Guto Harri has suggested the MPs who pronounced Boris Johnson misled parliament have deprived him of a livelihood.
Appearing on BBC Question Time, Harri, a former Johnson aide, indicated he thought the privileges committee was not “beyond reproach”, citing the fact one-time Labour leader chaired the group.
Harri argued the “quasi-judicial process” was beyond the remit of the Commons – a talking point put forward by a number of Johnson loyalists.
But this has been countered repeatedly by the argument that the Conservative Party holds a majority of MPs on the committee, and Johnson has been represented by Lord Pannick, one of the country’s leading lawyers, at the public’s expense.
On Thursday, the privileges committee found Johnson deliberately misled parliament over partygate.
It recommended a 90-day suspension for the ex-prime minister, which he will escape after resigning as an MP, and said he should not receive a pass granting access to parliament which is normally given to former members.
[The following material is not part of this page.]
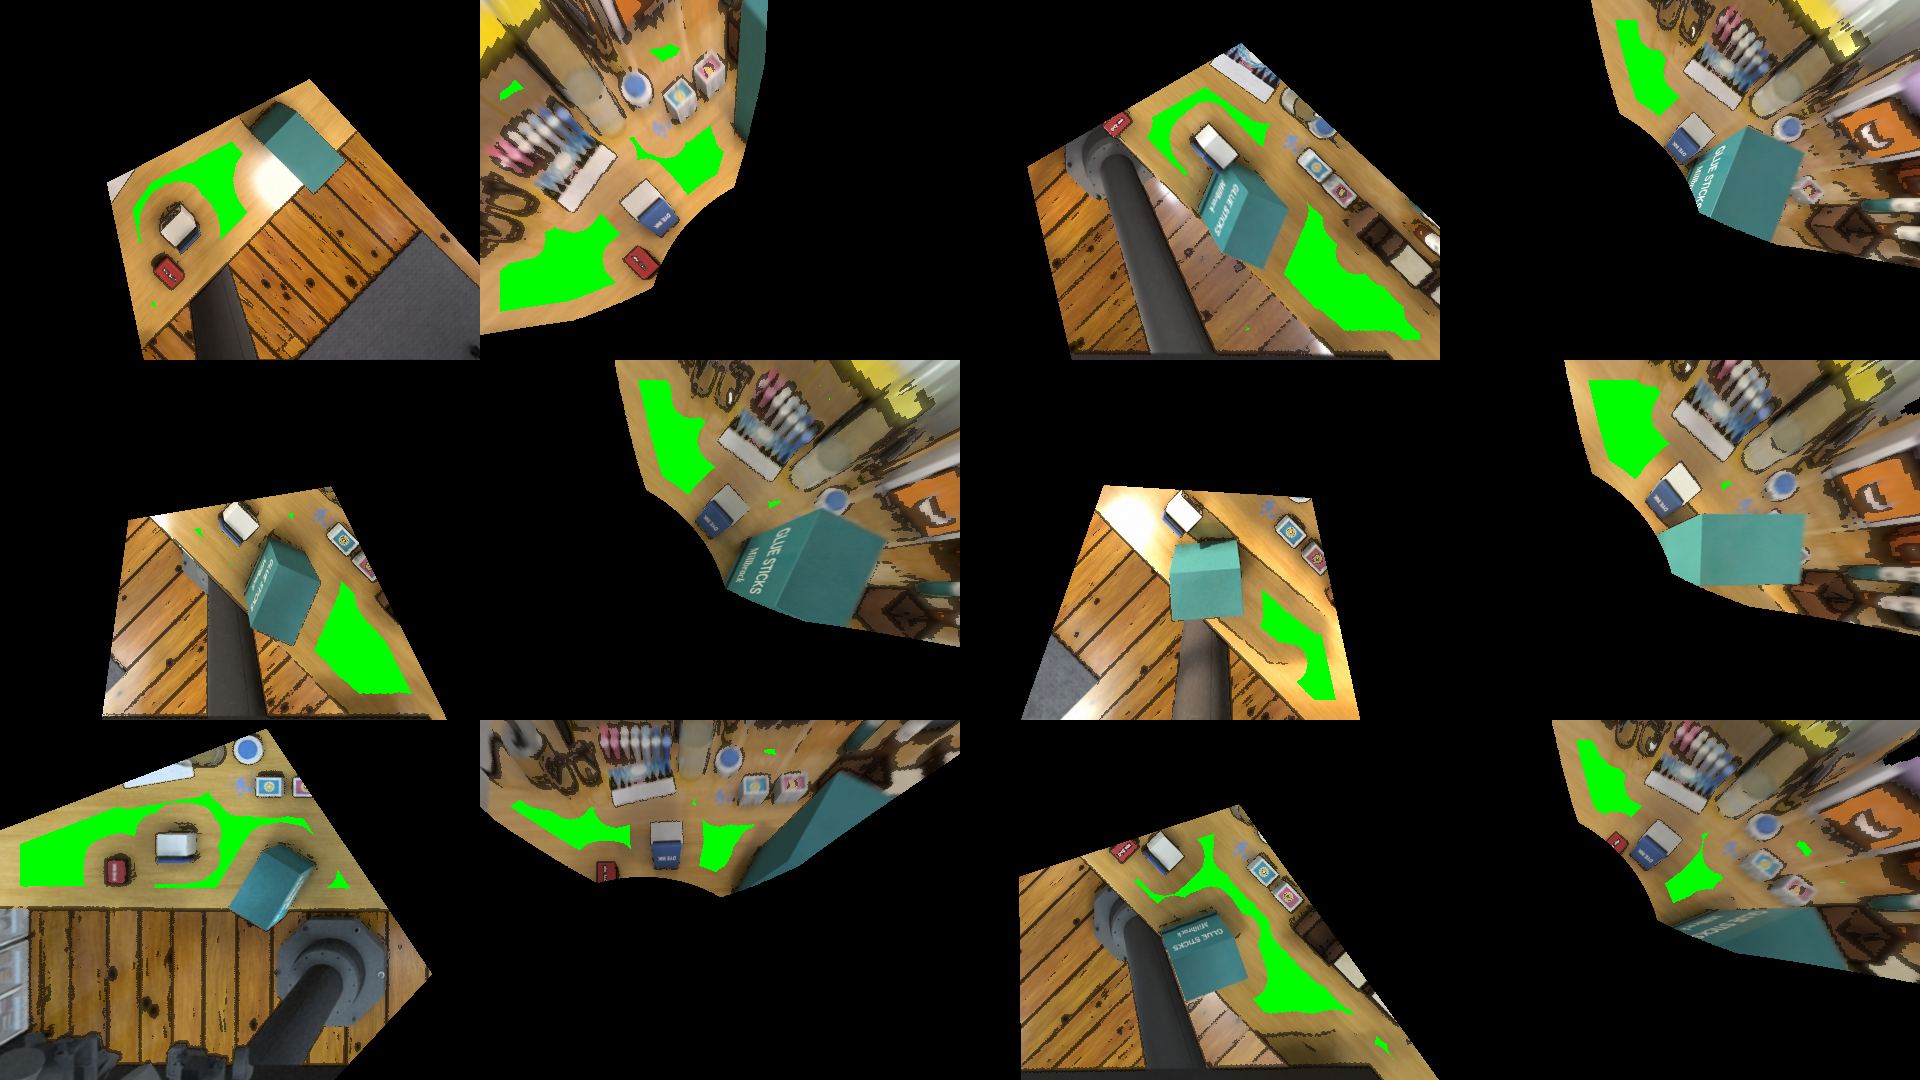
Johnson has been making serious money from speeches since being forced out of Downing Street last year – with one entry in the register of members’ interests in February stating he was paid almost £2.5 million for speeches he hadn’t even made yet.
Question Time’s first debate on Thursday was over whether Johnson’s political career was “dead and buried”.
Harri said: “If you can deprive people of their livelihood, you need to be beyond reproach.
“And the idea that the former leader of the Laboor party can decide essentially on the process and the outcome that drives out a Conservative prime minister from parliament for me, whether you like Boris or not, does not look like due process.”
On the panel, SNP MP David Linden claimed Johnson has voted just three times in the Commons and earned £5 million since he left office. “Boris Johnson probably isn’t going to go hungry as a result of leaving parliament,” he added.
It’s the latest defence of Johnson from loyalists.
Lord Stewart Jackson, a former Conservative MP and another ally of Johnson, suggested the devastating report is “revenge for Brexit”.
Conservative MP Brendan Clarke-Smith told the BBC that the report was “vindictive, spiteful and an over-reach”, adding: “90 days and taking their pass off them is the equivalent of putting somebody in the stocks and touring them round the country.”
Former Cabinet minister Simon Clarke said “this punishment is absolutely extraordinary to the point of sheer vindictiveness”.
Johnson was said to have deliberately misled MPs with his partygate denials and accused of being complicit in a campaign of abuse and intimidation, with the former prime minister hitting out at the “deranged conclusion”.